Above you can see that I was justifying my feelings to myself. I felt I had to. It really shouldn't matter why I reacted the way I did to Dr. Kevorkian's death. It is the way I reacted, and I should have been able to own and embrace it. But my reflexive need-to-justify comes from years of unwitting conditioning from my parents. I thought that if they knew about my upset over Dr. Kevorkian's death, their reaction would be, "You have an unhealthy obsession with this." In fact, I had decided that if they did react that way I would tell them to get over it, that I'm an adult and this is who I am. Of course, now that they understand me better, they didn't bat an eye when I told them about my reaction to Dr.
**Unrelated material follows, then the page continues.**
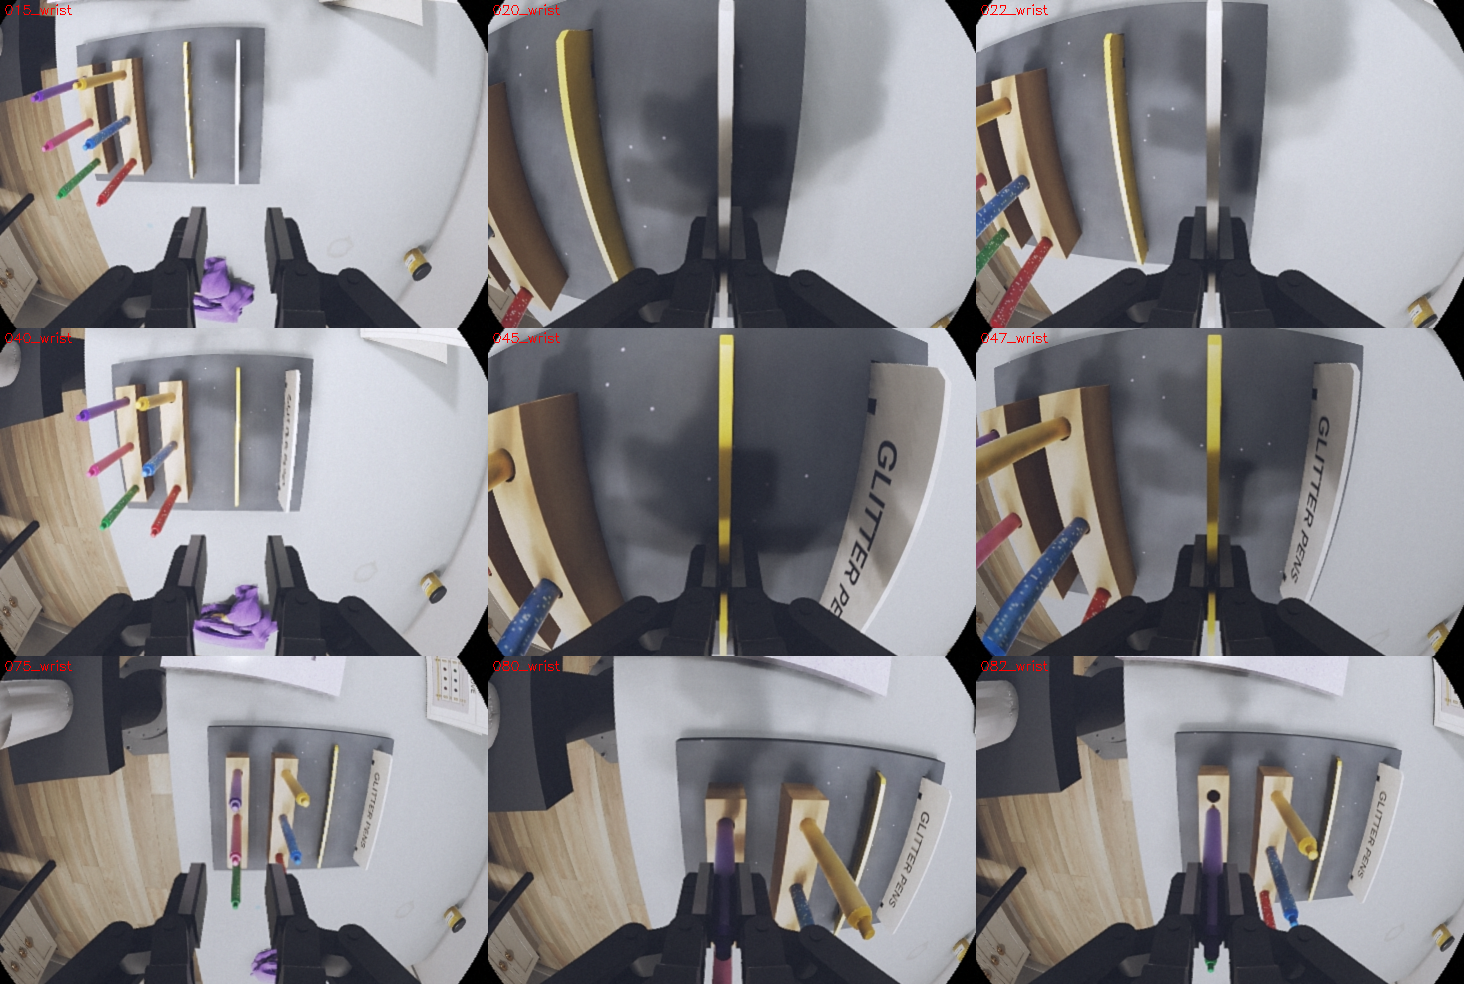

Kevorkian's death.
"As Nature Made Me: Part I" talked about the things that I did that my parents tried to fix. But what about the things that I thought? Yes, my thoughts were under scrutiny too. As you can see from the above anecdote, I was reflexively afraid of what amounts to being guilty of Thoughtcrime.
My parents' attempts to "fix" me didn't stop in telling me what to do and what not to do. My mother in particular pried into my thoughts with questions, comments, and judgments. I understand that she was trying to help me and just didn't know how. But it is still a frustrating memory that resonates to this day.
For example, when I was twelve there was a story in the news about conjoined twins that had been separated. I jokingly asked Dad, "What did they do? Take a knife and chop them down the middle?" Dad rolled his eyes and said, "Yes, Julie, exactly." Just as Dad was finishing his sentence, Mom shouted, "How could you find that funny? Why do you find these things funny?" Often, I was asked why I found a lot of different weird things funny. I had no answer and I couldn't think of a single one that would alleviate Mom's fears and concerns about me. It really hurt when Mom responded negatively to my gallows sense of humor, often by saying, "Get those odd thoughts out of your head!"
As a reaction to my absurdist sense of humor and oddball cartoon characters I created, Mom would often ask, "Why aren't you interested in 'nice' things, in 'beautiful' things?" or "Why can't you create a cartoon character like Belle from Beauty and the Beast?" To the first question, I had no answer. I wondered why there had to be one. And as for the second, SNORE.
There was also the Thoughtcrime about the movies and TV shows I got obsessed with. Mom would say: "Why do you talk about [insert movie here] all the time?" or "Why are you always thinking about that?" And this gem: "I don't want to talk about [insert set of characters here]. They are not people in my life!" I understand that it was probably tiresome for Mom to listen to me go on about the same thing over and over again, but I felt like I was being shut down, dismissed, and, most importantly, judged. I felt like I was committing Thoughtcrime. Today, it reminds me of how religions often chastise people for "impure thoughts".
Then there was the Thoughtcrime about thoughts I didn't have. I didn't have thoughts about the opposite sex at all until well into my teens. My parents thought I was gay and not ready to come out of the closet. Both of them (again, mostly Mom) grilled me about why I wasn't interested in dating, what thoughts I had about boys (sorry, none), and whether I had thoughts about girls (none there either). Telling them of my indifference was unsatisfactory. They just kept asking. In a way, it seemed that they didn't want an honest answer, but the "right" answer. To get them to leave me alone, I had to give them the answer that they wanted to hear. After all, any honest answer I gave was met with more questions.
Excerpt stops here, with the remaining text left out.